Larzac, le GR®71D dans les pas de la lutte par Frédéric Desfrenne (unecabaneparjour)
En juin 2025, Frédéric Desfrenne (@unecabaneparjour sur Instagram) est parti faire le tour du Larzac en suivant les balises du GR® 71D. Une itinérance de 6 jours au coeur du Parc naturel des Grandes Causses qu'il raconte ici !
Larzac, le GR®71D dans les pas de la lutte
Une itinérance sur le versant Est du plateau karstique du Larzac, le plus vaste des Grandes Causses
Ici le randonneur avance sur une terre aux horizons lointains, émaillée d’hameaux et de fermes aux toits de lauze et aux murs de pierres, de rochers aux formes étranges, de dolmens, de châteaux et de forteresses Templières et Hospitalières. C’est au cœur de ses grands espaces, que de 1971 à 1981, une poignée de paysans a lutté pour protéger leurs terres de l’extension d’un camp militaire.

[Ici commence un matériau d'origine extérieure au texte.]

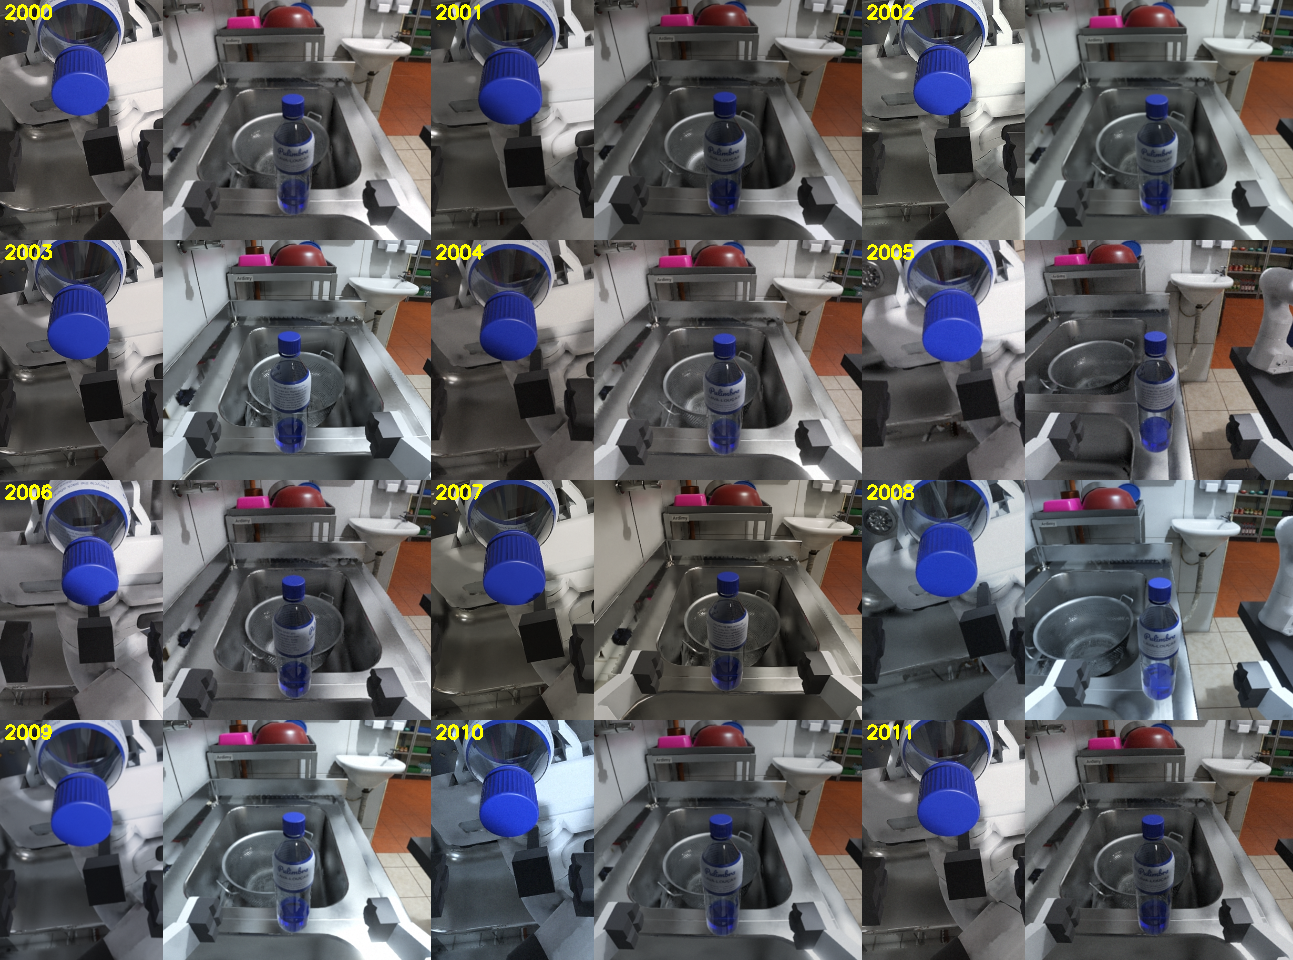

Six jours au sein du parc naturel régional des Grands Causses sur les drailles bordées de cheveux d’ange qu’arpentent les brebis. Un GR® qui nous a permis d’explorer ce territoire de partage, sauvage et préservé.
Jour 1
ETAPE 1 MILLAU / LE CUN DU LARZAC
16KM D +565M
Nos premiers pas nous mènent au delà du Tarn. Derrière nous, Millau et ses ruelles médiévales, devant, plus haut, le plateau du Larzac qui nous toise depuis ses falaises.
Au bout d’une petite heure d’ascension, le plateau se déplie devant nous. Au Pas d’Estrech la vue sur Millau et le Causse Noir est sublime. Hors GR® (à 1.5 km et 20 minutes), ne manquez pas la « Jasse du Larzac », cette ancienne bergerie devenue symbole de la lutte paysanne. Aujourd'hui elle abrite une exposition sur le milieu caussenard et une boutique de producteurs paysans. En cette fin juin, le lieu n’est hélas pas encore ouvert (ouverture juillet et août).
Nous continuons notre progression sur un sentier en balcon qui serpente sur les corniches. A un virage, nous découvrons, perchés sur un rocher, un couple de vautours.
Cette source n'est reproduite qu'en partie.